Provedores de data center e de computação em nuvem não faltam. Se falarmos puramente em data center, apenas a Equinix domina boa parte do tráfego de internet (nos Estados Unidos chega a representar 80%). Olhando para oferta de nuvem, temos AWS, Microsoft, Google, Oracle. O detalhe é que os grandes provedores de nuvem são norte-americanos e com a discussão sobre soberania cada vez mais forte, tem sido natural a busca por alternativas.
Nos Estados Unidos, há alguns anos o Cloud Act garante ao governo norte-americano acesso, quando necessário, aos dados gerenciados pelos provedores locais. Isso sempre foi visto como empecilho para setores mais regulados, como o financeiro. Agora, com o avanço da inteligência artificial, a soberania dos dados ganha relevância ainda maior e tem provocado discussões em diversos países. O governo brasileiro tem incentivado a busca por alternativas e possui inclusive níveis de soberania aceitáveis para determinados tipos de serviço. Para os mais críticos e/ou estratégicos, o dado precisa estar em data center instalado no Brasil, com gestão em território nacional e regido sob a lei local.
E é de olho nesse movimento que a provedora de nuvem brasileira Omid quer crescer. A empresa nasceu em 2018 incubada na Green4T, empresa já conhecida por sua oferta de construir e gerenciar data centers para terceiros, incluindo os data centers cofre. Agora, no momento de acelerar a expansão, eles querem dar um salto. O data center em São Paulo utiliza menos de 22% da capacidade instalada, mas já tem área de expansão pronta, como comentou o Chief Renevue Officer (CRO) da empresa, Leandro Senra, ao apresentar o local para alguns representantes da imprensa.
O segundo data center fica localizado no Rio de Janeiro e tem capacidade até maior. A unidade carioca, inclusive, está de mudança de um imóvel em Jacarepaguá para o edifício Teleporto, no centro do Rio. De acordo com o executivo, não se trata de uma mera mudança de CEP, mas de uma aposta ousada, já que esse edifício é conhecido por ser importante porta de conectividade; desde sua construção ele foi pensado justamente para abrigar centro de processamento de dados.
Data center boutique
“Sabemos que a concorrência faz trabalho bom, mas fizemos estudo para entender lacunas. O mercado não precisa de mais um provedor de cloud pública”, avalia Senra. Ele reconhece que não possui tudo que uma big tech tem, a exemplo do amplo capital em pesquisa e desenvolvimento (P&D) e milhares de funcionários, mas garante conseguir atender bem os clientes com o básico bem-executado.
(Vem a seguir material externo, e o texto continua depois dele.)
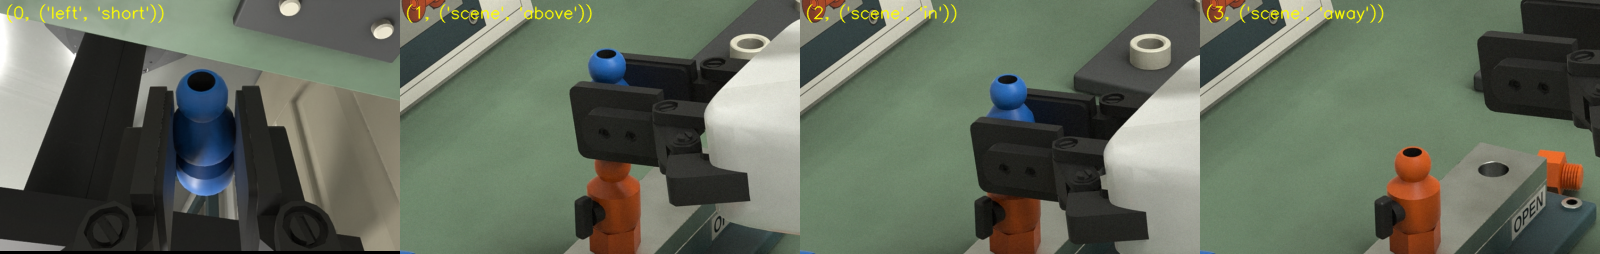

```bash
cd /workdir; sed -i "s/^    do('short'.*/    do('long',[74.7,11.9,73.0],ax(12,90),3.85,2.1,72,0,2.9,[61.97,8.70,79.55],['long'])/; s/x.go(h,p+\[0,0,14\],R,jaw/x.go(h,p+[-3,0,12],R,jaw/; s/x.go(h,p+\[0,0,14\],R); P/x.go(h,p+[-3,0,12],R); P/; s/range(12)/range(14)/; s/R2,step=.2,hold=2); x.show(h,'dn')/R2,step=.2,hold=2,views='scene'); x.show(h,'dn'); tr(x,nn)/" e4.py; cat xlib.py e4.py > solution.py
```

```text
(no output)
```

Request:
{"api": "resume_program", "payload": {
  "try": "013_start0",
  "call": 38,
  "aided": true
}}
Para isso, ele atua no conceito de data center boutique. A ideia não é ter mega estruturas, mas locais que atendam bem e estejam mais próximos dos clientes, praticamente um data center edge, algo já comum nos Estados Unidos. Além de uma oferta segmentada e pensada no debate global sobre soberania, a Omid quer, de alguma maneira, ampliar a participação brasileira no bolo global. Atualmente o Brasil responde por pouco menos de 1% do mercado global que tem valor que ultrapassa os US$ 700 bilhões.
“Temos dois data centers Tier 3, no mesmo patamar das big techs, mas maximizamos o investimento. Pensamos na lógica de cloud pública edge, são data centers menores, com capacidade de expansão e equipamentos hiperconvergentes”, detalhou o CRO. Ele mencionou ainda que já estão em avaliação locais no Nordeste, Sul e Centro-Oeste. Mas o Brasil não é o limite, há um olhar para América Latina, que pode sair antes do imaginado, já que um provedor de tecnologia mexicano, com presença no Brasil e que busca de alternativas, iniciou conversas com eles.
Afora soberania, outro ponto crucial no argumento da provedora é previsibilidade de custos. Senra afirma que eles são “cloud pública com custo fixo. Contrata link de dados a custo fixo, previsibilidade total”. Isso deve soar como música para CIOs, mas, principalmente, para as lideranças financeiras, que sempre questionam a variabilidade do custo de nuvem. Parte dessa resposta está na escalabilidade, eles até oferecem, mas não vem como premissa. É comum nas grandes nuvens essa oferta ser habilitada como padrão. Qualquer desvio de consumo, mesmo que tenha sido por uma falha, pode render uma grande cobrança extra.
Senra afirma que a Omid já saiu do patamar de startup faz tempo, por ter investimento sólido e pensado no longo prazo. No momento, a empresa conta com R$ 90 milhões em contratos e o objetivo é dobrar esse valor nos próximos 12 meses. O número atual já garantiu o breakeven do negócio.